Monsieur le Ministre,
De jeunes collègues stagiaires, de plus en plus nombreux, nous livrent presque chaque jour leurs critiques et leurs inquiétudes quant à la formation pratique qu'ils reçoivent en IUFM.
Ces stagiaires ne trouvent dans cette formation aucune promotion des compétences qu'ils ont acquises pendant leurs études, compétences attestées par leur réussite à un concours difficile.
Beaucoup d'entre eux se plaignent en outre de l'autoritarisme qu'ils subissent de la part de leurs formateurs : ces derniers, désireux de voir appliquer coûte que coûte certaines "recettes de pédagogie", parées pour l'occasion d'une phraséologie pompeuse, déploient le plus souvent leur enseignement dans un total irrespect de la liberté pédagogique dont tout enseignant est normalement censé se prévaloir.
Enfin, et fait encore plus grave, il s'avère que la " discipline ", au sein de nombreux IUFM, est obtenue par le biais du chantage à la titularisation : pressions et menaces constituent la "méthode" employée pour plier les stagiaires à l'idéologie des "sciences de l'éducation" et pour les contraindre à se soumettre aux consignes qui leur sont imposées, aussi bien lors de conférences de didactique que dans leur salle de classe.

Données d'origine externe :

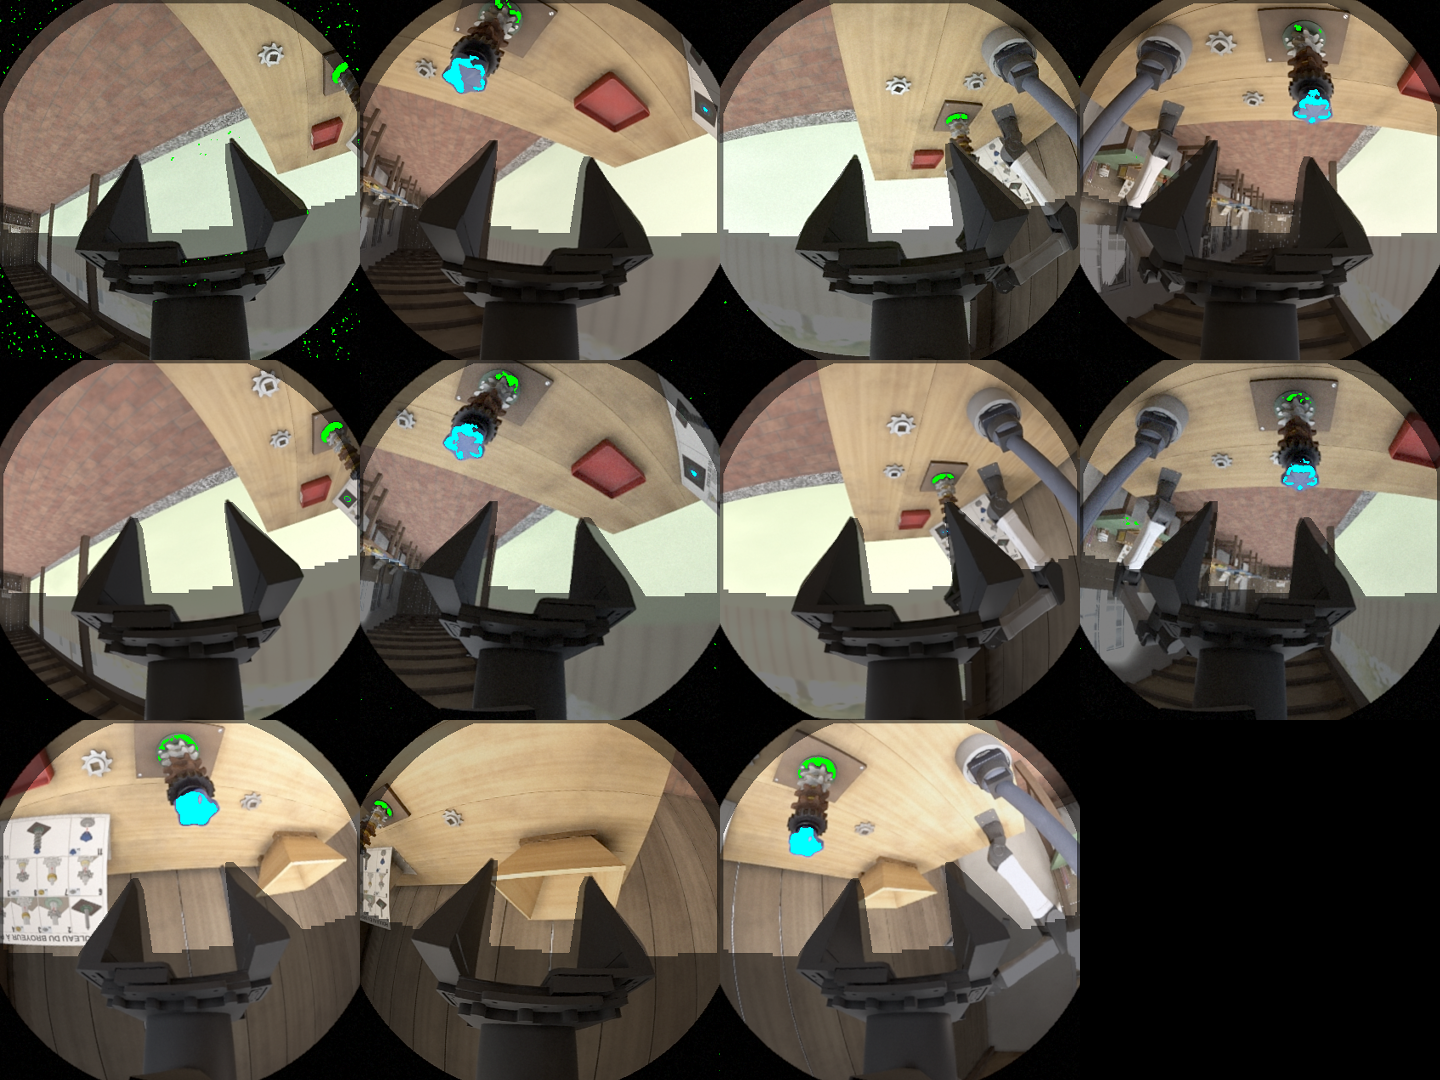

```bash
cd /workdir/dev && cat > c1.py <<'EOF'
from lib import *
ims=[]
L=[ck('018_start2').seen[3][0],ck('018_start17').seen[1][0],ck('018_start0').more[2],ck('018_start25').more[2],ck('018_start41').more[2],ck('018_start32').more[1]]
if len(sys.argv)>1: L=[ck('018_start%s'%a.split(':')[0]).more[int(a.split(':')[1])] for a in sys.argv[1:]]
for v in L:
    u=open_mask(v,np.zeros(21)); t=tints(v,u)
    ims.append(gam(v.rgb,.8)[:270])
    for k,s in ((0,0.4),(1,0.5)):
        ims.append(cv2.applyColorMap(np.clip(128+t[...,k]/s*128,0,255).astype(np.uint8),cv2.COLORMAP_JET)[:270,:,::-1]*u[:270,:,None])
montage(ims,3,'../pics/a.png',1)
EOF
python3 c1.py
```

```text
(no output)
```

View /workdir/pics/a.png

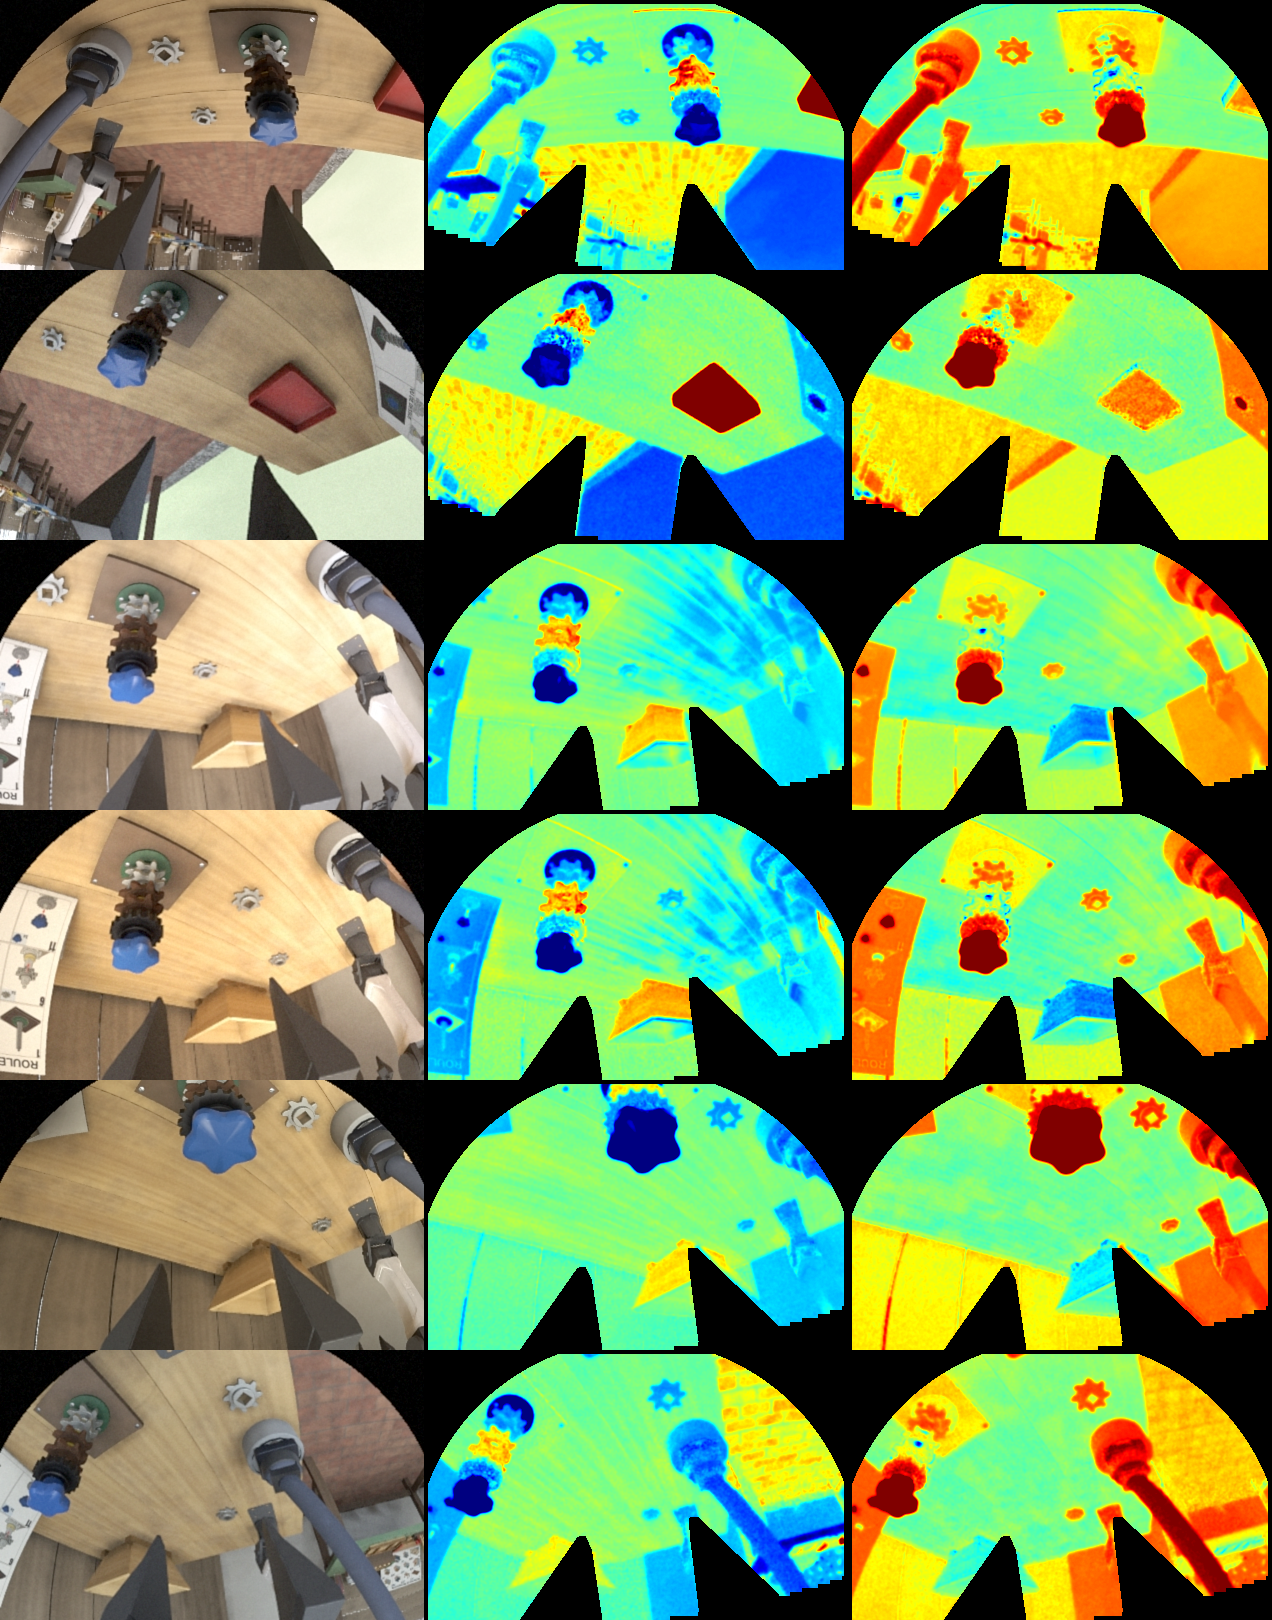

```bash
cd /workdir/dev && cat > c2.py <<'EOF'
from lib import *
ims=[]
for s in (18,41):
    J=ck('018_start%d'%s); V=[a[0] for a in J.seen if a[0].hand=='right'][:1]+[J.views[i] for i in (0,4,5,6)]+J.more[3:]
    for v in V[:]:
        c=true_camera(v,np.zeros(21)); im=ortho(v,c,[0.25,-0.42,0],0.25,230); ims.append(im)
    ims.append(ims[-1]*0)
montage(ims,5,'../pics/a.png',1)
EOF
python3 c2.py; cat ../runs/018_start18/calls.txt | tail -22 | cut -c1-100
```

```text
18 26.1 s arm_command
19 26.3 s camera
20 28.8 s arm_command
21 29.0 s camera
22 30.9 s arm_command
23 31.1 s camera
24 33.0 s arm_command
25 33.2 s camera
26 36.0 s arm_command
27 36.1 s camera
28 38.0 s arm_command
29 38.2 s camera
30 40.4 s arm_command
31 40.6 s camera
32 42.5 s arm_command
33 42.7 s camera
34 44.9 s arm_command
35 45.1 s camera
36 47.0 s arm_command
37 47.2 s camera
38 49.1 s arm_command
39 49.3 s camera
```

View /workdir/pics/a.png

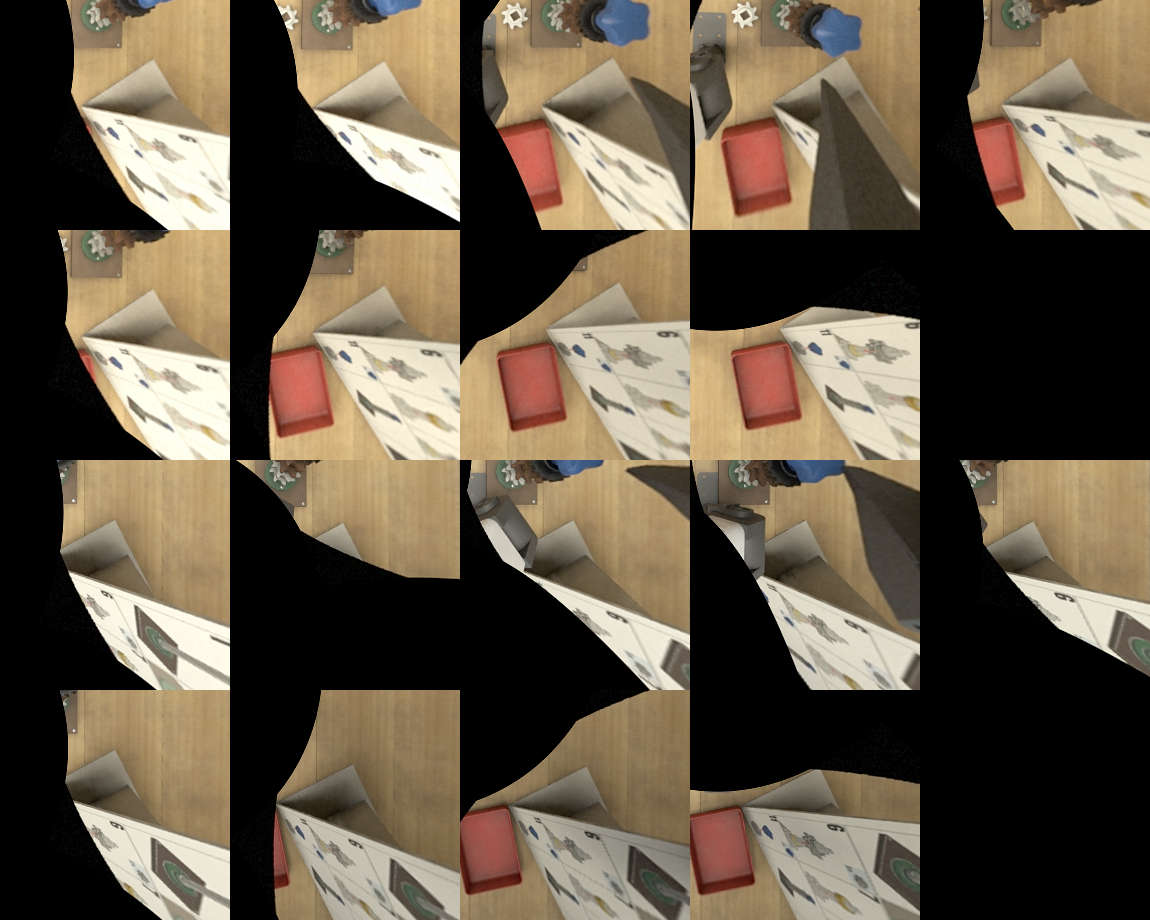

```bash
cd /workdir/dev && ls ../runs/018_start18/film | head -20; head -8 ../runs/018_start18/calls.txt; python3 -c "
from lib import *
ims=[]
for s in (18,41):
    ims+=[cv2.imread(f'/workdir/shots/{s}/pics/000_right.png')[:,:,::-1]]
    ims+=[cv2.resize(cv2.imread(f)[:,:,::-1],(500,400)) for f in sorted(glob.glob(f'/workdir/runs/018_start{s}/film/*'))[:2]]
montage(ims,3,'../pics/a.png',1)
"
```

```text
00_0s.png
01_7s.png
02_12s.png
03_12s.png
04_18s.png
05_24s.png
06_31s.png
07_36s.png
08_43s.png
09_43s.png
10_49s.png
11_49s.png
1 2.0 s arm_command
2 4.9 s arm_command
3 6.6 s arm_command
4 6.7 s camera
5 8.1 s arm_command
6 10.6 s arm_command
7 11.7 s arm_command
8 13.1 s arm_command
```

Aucun doute n'est plus possible : les IUFM, censés assurer la formation pratique des professeurs stagiaires , sont devenus des " centres de dressage " aux "sciences de l'éducation".
A moins de pratiquer le déni de la réalité, vous ne pouvez , Monsieur le Ministre, ignorer les ravages de la" pédagolâtrie" dans l'école, alors que toute personne sensée a désormais compris que la finalité des "sciences de l'éducation" n'est pas la transmission des connaissances mais le gardiennage des "jeunes". Cautionner l'enseignement des dites "sciences" au sein des IUFM, serait donc, de votre part, incompatible avec l'idéal d'instruction de l'école républicaine à laquelle vous avez maintes fois déclaré être très attaché.
De plus, et quand bien même les "méthodes pédagogistes" seraient dédiées à l'instruction, vous n'ignorez pas que la seule qualité qui fonde véritablement l'autorité d'un professeur est la connaissance de sa discipline, et non sa capacité à appliquer servilement des "théories" élaborées "en chambre" par des demi-savants qui, pour la plupart, n'ont jamais enseigné devant une classe.
On n'a jamais rencontré de bon professeur ignorant dans sa discipline, fût-il champion en didactique - du vide -. Le mépris des compétences intellectuelles est donc proprement absurde, voire scandaleux, en des lieux où l'on assure la formation pratique des futurs professeurs de notre pays.
Vous savez également, Monsieur le Ministre, puisque vous avez vous-même enseigné, que la liberté pédagogique d'un professeur est la condition même de l'exercice éclairé de son magistère. Et nous n'oserions supposer, quant à nous, que votre projet est de remplacer peu à peu les professeurs de la République par des robots à "enseigner", sans âme, sans chaleur, sans passion.
C'est pourquoi nous vous demandons d'intervenir, sans plus tarder, et avec la fermeté qui s'impose, auprès des directeurs d'IUFM, auprès des inspecteurs de l'Education Nationale, auprès des formateurs, de sorte que la formation pratique des professeurs stagiaires cesse d'être un conditionnement à l'idéologie des "sciences de l'éducation", relevant de la disqualification des connaissances, du mépris de la liberté pédagogique et du chantage.
La vocation à enseigner fait aujourd'hui cruellement défaut, comme en témoigne la campagne publicitaire que vous êtes contraint de mettre en place pour tenter de pallier le trop faible nombre des candidats au professorat. Mais nulle publicité ne saurait permettre un recrutement de qualité, quand on ignore au même moment dans les IUFM que la vocation véritable, chez un professeur, réside dans l'amour de sa discipline et dans la passion de transmettre, et qu'elle ne peut s'épanouir hors du loisir de penser. Nous vous prions d'agréer, Monsieur le Ministre, l'expression de nos salutations dévouées.